In early March 1954 ten members of Tjitarum Brigade surrendered to the police in Nyalindung, Sukabumi. In mid-March Battalion 311 discovered Tjitarum Brigade’s hideout near Pasir Ciwalet in Sagaranten, Sukabumi. On 24 March locals of Lengkong, Jampang Kulon, Sukabumi encountered two Tjitarum Brigade members. They managed to kill one member after he tried to escape while the rest fled when he was discovered.

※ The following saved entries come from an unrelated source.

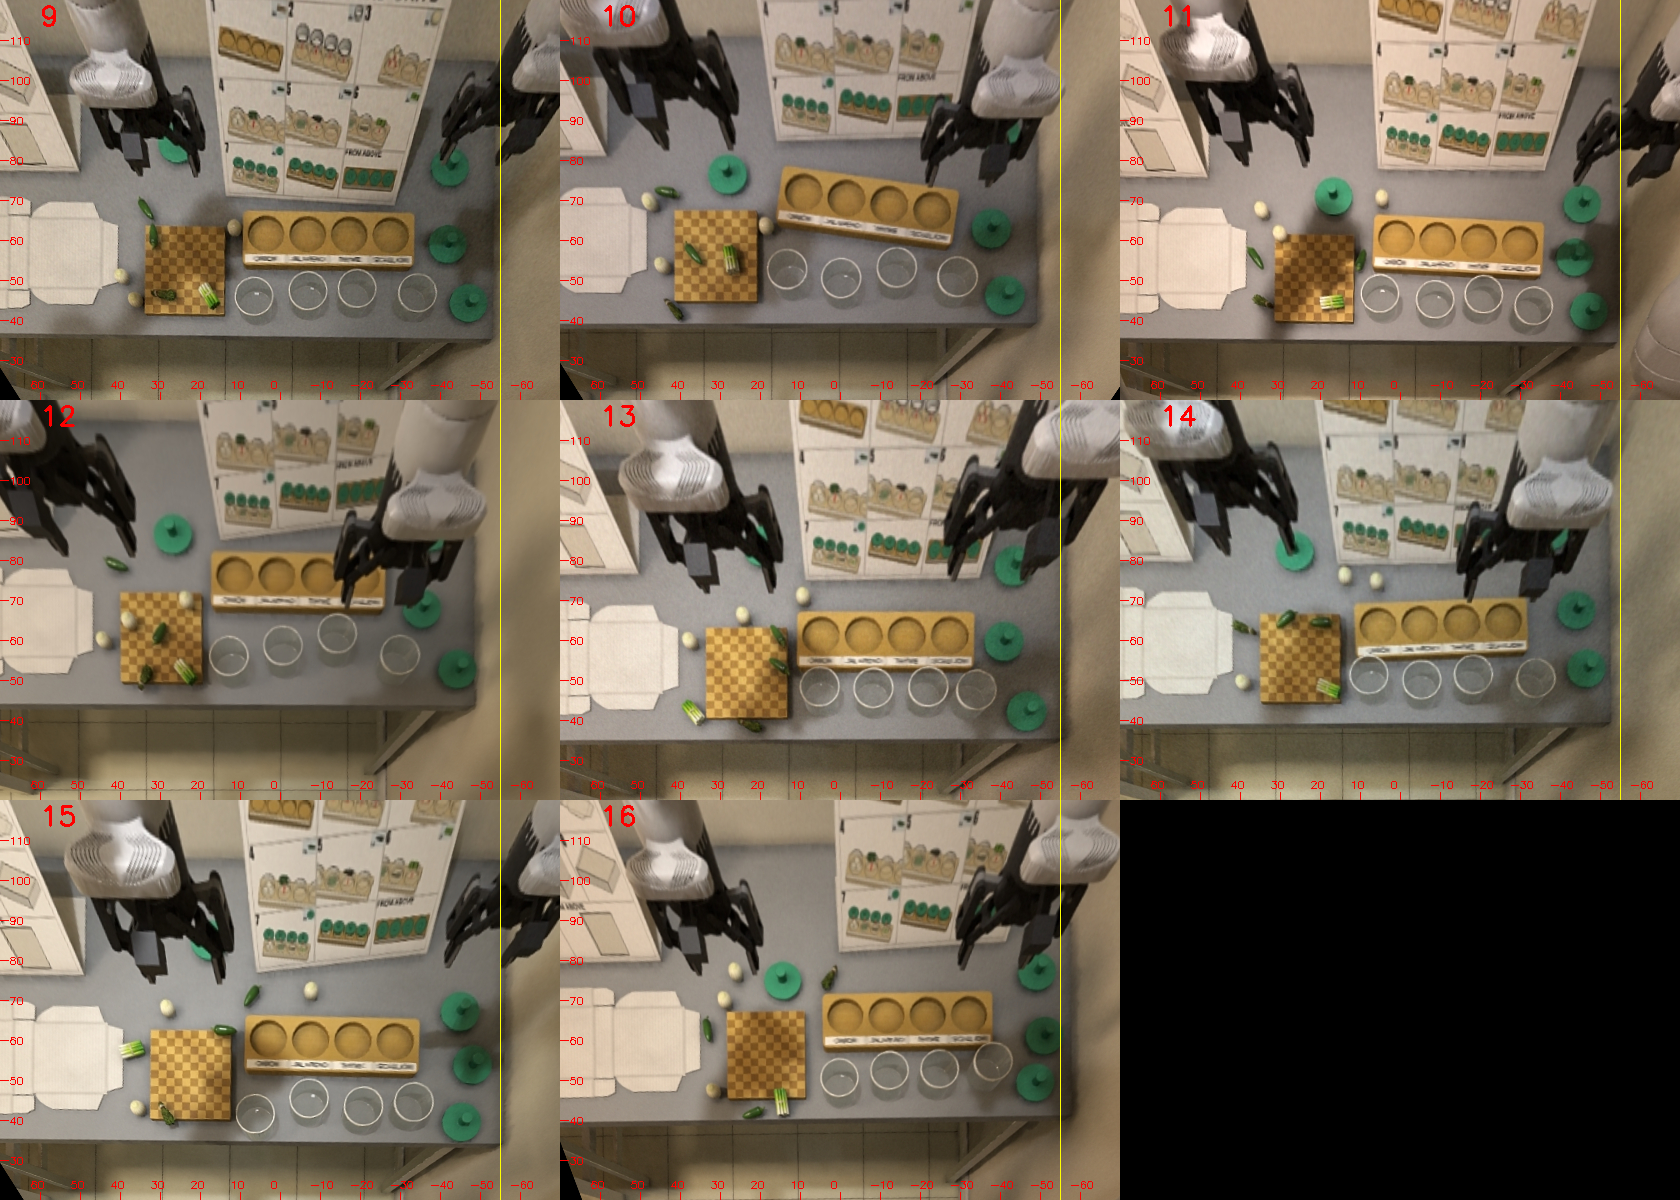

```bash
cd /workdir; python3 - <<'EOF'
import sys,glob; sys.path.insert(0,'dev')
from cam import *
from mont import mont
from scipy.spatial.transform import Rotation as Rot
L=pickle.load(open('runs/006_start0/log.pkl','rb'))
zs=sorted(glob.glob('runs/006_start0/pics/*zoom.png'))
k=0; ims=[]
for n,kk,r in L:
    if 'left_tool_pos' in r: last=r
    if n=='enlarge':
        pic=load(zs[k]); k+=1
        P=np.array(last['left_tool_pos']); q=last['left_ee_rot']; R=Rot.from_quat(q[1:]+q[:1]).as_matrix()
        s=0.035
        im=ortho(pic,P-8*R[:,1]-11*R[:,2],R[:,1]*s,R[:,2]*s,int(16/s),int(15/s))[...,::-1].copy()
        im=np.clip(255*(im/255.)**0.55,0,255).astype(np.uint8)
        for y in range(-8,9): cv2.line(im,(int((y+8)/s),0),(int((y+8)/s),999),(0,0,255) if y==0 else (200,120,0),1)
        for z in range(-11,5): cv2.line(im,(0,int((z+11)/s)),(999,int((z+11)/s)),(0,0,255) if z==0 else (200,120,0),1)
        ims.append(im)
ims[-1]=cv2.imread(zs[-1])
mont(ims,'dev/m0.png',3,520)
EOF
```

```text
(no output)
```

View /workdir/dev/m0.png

On 22 May TNI forces and police engaged in a clash against Tjitarum Brigade under the leadership of Tjetje Subrata in Cilangsana forest, Jampang Tengah, Sukabumi. During the clash, two gangs were killed and about 150 bamboo huts were burned.

On 11 July forty members of Tjitarum Brigade surrendered themselves to village guard Begawat, Bojong Jengkol. In late July Tjitarum Brigade under the command of Samsi attacked a village guard post in Cicurug, Pasir Ipis, killing two village guards and burned two houses. The group also destroyed the mosque and seven houses in Cimangu.

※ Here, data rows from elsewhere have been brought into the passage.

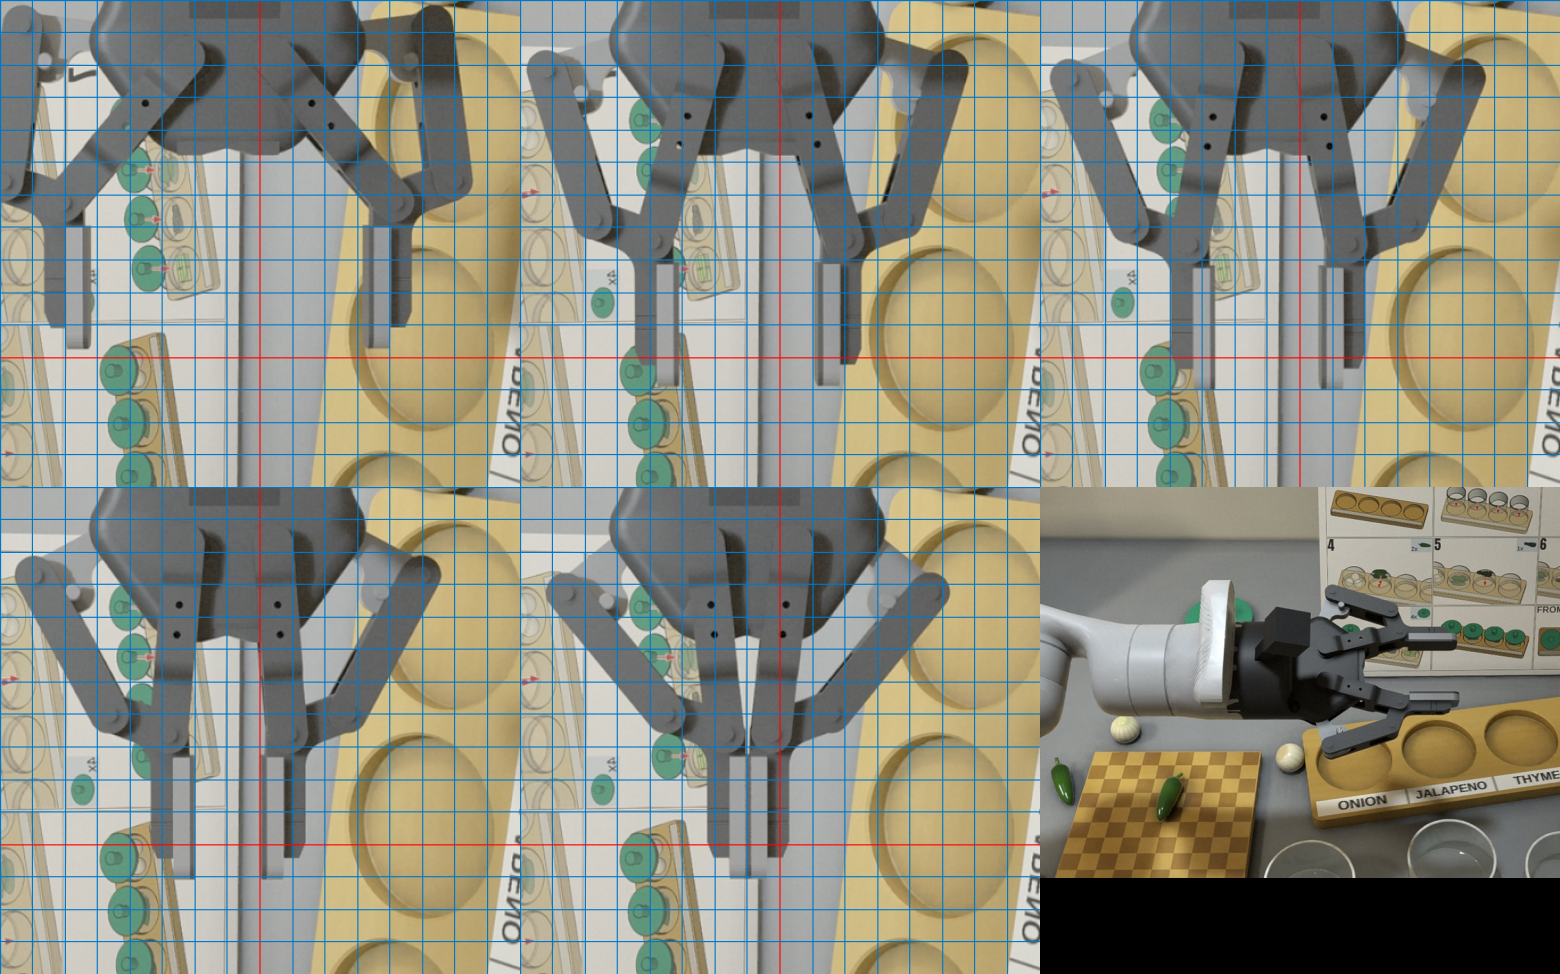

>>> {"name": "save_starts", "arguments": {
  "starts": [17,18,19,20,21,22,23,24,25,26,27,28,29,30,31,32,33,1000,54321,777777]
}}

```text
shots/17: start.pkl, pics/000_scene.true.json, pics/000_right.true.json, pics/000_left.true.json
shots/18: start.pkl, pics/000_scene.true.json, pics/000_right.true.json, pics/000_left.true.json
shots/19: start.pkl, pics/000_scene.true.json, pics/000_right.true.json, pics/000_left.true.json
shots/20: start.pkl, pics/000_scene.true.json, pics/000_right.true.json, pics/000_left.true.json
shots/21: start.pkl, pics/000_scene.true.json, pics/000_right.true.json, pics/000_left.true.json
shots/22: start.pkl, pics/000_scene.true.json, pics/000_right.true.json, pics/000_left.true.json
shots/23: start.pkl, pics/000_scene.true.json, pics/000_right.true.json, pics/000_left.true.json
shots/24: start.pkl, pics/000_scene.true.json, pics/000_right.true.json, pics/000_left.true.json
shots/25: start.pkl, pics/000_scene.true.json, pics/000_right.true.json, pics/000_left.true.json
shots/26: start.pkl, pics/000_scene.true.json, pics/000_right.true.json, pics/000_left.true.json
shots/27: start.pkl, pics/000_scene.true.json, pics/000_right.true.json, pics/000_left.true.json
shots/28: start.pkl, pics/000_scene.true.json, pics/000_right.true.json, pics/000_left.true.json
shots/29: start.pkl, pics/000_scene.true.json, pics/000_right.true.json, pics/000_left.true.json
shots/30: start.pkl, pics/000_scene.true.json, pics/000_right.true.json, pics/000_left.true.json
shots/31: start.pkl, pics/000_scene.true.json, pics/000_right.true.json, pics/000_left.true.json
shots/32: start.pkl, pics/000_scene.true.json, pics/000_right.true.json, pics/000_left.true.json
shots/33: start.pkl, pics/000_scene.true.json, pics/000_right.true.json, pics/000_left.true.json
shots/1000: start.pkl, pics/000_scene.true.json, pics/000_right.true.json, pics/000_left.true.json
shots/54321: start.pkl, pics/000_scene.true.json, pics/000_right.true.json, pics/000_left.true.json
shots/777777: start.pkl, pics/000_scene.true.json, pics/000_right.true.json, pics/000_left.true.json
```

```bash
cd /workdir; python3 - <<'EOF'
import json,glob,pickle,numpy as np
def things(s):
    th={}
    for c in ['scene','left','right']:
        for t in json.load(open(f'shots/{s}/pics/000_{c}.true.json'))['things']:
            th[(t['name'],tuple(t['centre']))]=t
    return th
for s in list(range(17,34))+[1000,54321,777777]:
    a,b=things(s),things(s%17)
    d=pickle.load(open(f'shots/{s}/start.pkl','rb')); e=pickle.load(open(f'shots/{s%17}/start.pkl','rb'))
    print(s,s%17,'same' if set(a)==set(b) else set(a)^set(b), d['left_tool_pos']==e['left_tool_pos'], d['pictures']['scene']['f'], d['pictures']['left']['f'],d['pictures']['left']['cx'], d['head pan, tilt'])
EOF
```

On 23 August battalion 311 ambushed Tjitarum Brigade led by Amat Maulani in the forest of Ciangsana near Tegalbuleud, Sagaranten. During the battle, two Tjitarum Brigade gangs were killed and TNI soldiers burned 24 huts. On 25 August Battalion 311, Mobile guards, and Village Guard conduct operation against Tjitarum Brigade in Bukit Cihaur near Cibitung, Ciracap, Jampang Kulon, killing four TB members. The operation led the Tjitarum Brigade to flee.

In November police discovered Tjitarum Brigade hideout under the command of Pepe Sardjono in Cikidang forest, Sukabumi. A clash between police and gang soon broke out, causing the gang to flee and the police burned six huts. On 20 November Tjitarum Brigade attacked Tangkole and Sukatengah, Jampang Kulon, Sukabumi. During the attack, they burned 28 houses and killed two people.

=== 1955 ===
In January 1955 TNI soldiers killed three Tjitarum Brigade members during a clash in Karangbolong forest, Sukabumi. Tjetje Subrata was killed early in that year.

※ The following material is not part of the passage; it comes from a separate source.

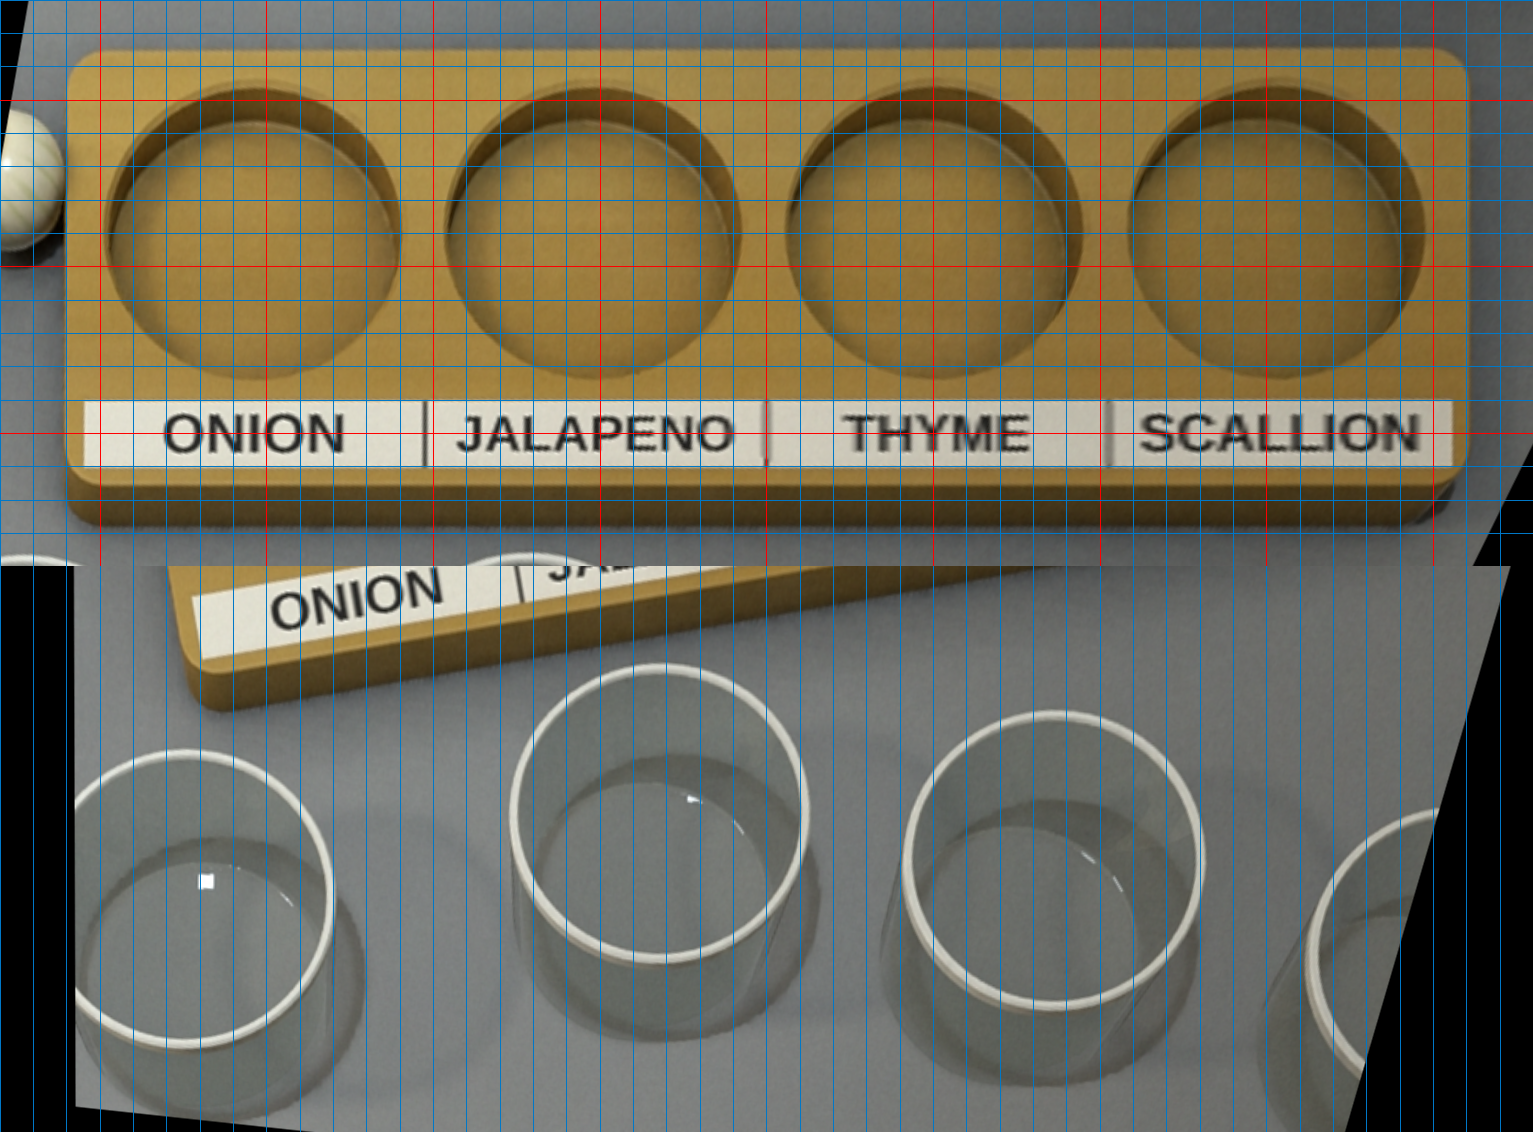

In early April joint TNI and village guard forces attacked Tjitarum Brigade led by Pepe alias Sardjono in Cikupa forest, Sukabumi. Tjitarum Brigade killed two villagers of Jagamukti, Sukabumi. On 7 April police and Battalion 329 clashed with 16 Tjitarum Brigade under the command of Djenas near Cikupa, Jampang Kulon, Sukabumi. The clash resulted in the death of 1 TB member. On 22 April Tjitarum Brigade looted a villager's belongings in Cikaret, Cibitung, Ciracap. On 7 May a clash between TNI and village guard occurred in Ciawi, Jampang Kulon. During the clash, one soldier and village guard personnel were killed.